A embriologia e a genética molecular do desenvolvimento sexual de vertebrados tem sido estudada mais intensamente com ratos. Este estudo terá como referência principal as informações obtidas a partir de estudos de ratos.

Formação da Mesoderma IntermediáriaOs embriões primários tanto masculino quanto feminino não têm distinção segundo

critério morfológico. Em ratos, as diferenças genéticas entre machos e fêmeas não são expressas em diferenças estruturais até meados da gestação (Kaufman and Bard, 1999); em humanos, por volta de sete semanas de gestação (Moore, 1988).

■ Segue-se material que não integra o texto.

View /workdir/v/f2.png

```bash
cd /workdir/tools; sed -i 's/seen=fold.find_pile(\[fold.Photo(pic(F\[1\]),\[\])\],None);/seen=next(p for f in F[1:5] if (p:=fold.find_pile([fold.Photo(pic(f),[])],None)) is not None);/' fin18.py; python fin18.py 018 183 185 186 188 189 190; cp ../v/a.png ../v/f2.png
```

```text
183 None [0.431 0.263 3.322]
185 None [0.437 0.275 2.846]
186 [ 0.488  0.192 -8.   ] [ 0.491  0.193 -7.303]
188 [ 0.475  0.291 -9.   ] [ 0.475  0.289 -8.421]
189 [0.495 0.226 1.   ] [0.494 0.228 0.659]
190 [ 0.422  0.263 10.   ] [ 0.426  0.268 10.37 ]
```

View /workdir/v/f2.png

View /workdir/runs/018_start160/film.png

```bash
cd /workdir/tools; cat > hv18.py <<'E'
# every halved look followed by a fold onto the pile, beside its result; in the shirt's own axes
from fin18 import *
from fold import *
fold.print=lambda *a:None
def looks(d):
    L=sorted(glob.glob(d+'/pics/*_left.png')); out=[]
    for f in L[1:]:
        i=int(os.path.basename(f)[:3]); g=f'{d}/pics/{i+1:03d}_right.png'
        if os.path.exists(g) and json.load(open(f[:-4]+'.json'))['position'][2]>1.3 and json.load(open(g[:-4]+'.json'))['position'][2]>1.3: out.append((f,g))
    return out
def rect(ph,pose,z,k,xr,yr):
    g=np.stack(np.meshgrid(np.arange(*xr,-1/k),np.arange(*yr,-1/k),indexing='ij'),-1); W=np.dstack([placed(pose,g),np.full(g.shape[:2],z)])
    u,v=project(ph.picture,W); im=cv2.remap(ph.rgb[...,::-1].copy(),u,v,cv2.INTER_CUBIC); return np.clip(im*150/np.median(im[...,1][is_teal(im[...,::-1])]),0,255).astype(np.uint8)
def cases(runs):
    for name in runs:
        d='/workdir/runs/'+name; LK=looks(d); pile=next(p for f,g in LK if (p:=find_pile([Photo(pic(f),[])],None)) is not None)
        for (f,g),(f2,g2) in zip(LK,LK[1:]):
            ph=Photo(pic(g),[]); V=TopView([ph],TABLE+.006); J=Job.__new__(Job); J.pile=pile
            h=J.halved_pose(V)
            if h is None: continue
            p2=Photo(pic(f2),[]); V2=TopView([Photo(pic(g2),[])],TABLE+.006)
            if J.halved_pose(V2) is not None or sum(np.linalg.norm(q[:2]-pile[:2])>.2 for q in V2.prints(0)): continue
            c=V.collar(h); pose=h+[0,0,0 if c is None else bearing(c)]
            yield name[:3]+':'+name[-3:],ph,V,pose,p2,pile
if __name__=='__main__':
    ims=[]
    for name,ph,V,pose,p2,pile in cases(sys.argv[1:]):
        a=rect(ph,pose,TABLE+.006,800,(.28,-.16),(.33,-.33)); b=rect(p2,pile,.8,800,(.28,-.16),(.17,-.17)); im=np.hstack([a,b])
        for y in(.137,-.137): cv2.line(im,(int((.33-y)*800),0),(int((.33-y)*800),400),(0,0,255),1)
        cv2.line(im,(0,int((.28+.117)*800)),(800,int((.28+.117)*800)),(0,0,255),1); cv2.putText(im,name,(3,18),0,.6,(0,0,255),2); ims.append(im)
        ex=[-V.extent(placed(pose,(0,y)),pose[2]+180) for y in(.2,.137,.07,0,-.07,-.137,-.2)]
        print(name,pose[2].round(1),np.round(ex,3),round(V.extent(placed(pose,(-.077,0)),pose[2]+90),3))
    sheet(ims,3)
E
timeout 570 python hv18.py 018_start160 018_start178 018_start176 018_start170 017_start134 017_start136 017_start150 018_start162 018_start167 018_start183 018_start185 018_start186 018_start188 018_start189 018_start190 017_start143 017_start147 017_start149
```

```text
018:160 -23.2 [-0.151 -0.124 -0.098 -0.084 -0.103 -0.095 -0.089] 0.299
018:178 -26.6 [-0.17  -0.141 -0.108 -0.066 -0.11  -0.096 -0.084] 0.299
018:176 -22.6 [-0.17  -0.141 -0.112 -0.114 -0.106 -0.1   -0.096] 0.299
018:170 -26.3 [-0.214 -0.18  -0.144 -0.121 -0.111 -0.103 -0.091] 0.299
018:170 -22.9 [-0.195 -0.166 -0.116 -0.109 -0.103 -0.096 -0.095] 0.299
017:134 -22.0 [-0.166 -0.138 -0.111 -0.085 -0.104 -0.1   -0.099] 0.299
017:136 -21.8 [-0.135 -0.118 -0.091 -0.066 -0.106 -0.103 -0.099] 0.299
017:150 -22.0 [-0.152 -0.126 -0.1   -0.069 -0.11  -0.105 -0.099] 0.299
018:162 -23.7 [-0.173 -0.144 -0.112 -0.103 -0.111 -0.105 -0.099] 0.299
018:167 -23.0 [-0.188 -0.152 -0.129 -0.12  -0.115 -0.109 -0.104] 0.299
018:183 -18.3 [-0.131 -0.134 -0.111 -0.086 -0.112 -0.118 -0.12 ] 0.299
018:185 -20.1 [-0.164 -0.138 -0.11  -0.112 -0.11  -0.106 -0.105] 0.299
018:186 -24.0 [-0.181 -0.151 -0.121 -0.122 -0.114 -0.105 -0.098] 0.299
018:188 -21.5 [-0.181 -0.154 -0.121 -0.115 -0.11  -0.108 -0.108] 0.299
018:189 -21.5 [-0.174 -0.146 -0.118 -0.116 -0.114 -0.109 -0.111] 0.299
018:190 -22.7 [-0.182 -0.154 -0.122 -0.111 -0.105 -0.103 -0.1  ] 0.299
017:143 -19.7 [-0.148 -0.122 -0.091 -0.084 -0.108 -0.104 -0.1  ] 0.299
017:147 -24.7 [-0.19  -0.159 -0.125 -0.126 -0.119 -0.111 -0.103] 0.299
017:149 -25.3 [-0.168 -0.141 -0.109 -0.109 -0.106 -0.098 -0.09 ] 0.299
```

As populações mesodermais aparecem no tronco do embrião depois da gastrulação, entre oito e nove dias após o coito (dpc), e se reportam obrigatoriamente para a sua posição, entre o mesoderma somítico e o mesoderma lamino-lateral. Essa população mesodermal forma o precursor primitivo do sistema urogenital do animal adulto.

Desenvolvimento dos MesonefrosO sistema urogenital na maioria dos vertebrados forma-se em três estágios.

Primeiramente temos o estágio pronefro, mais cranial, que deve ter uma função excretora temporária no embrião, mas que não permanece no adulto. Logo em seguida temos o mesonefro, que tem uma função excretora em algumas espécies, mas que mantém outras importantes funções no desenvolvimento urogenital, como veremos a seguir. Finalmente, num estágio mais caudal, o metanefro se forma, diferenciando-se na função excretora do rim adulto. Invaginações do epitélio superficial formam os ductos de Wolffian (mesonéfrico) e Müllerian (paramesonéfrico). Ambos os ductos se formam a despeito do sexo do embrião. No embrião macho, os testículos em desenvolvimento produzem dois reguladores endócrinos chave. A testosterona dá suporte para a diferenciação dos ductos de Wolffian para formar a maior parte da genitália do macho, incluindo o vaso deferencial e o epididimídio. Enquanto os ductos de Müllerian regridem sob a influência do hormônio anti-Müllerian (AMH, também conhecido por substância inibidora de Müllerian, MIS). Na ausência desses fatores, na fêmea, os ductos Wolffian se degeneram e os ductos Müllerian dão origem aos oviductos, útero e vagina superior. A diferenciação pré-natal da genitália interna das fêmeas parece ser independente da influência hormonal esteróide (Couse et al., 2000), mas a função genital no adulto é altamente dependente dos esteróides sexuais produzidos pelo ovário. O sistema interno de tubulações no mesonefro não tem nenhuma função em mamíferos, mas é retido em machos para dar origem à rede vascular, linfática e nervosa dos testículos, que forma a comunicação entre o tubo seminal e o epidídio. A existência de uma região correspondente no ovário, já foi discutida por outros autores e tem uma origem embriológica correspondente em fêmeas (por exemplo Byskov, 1978).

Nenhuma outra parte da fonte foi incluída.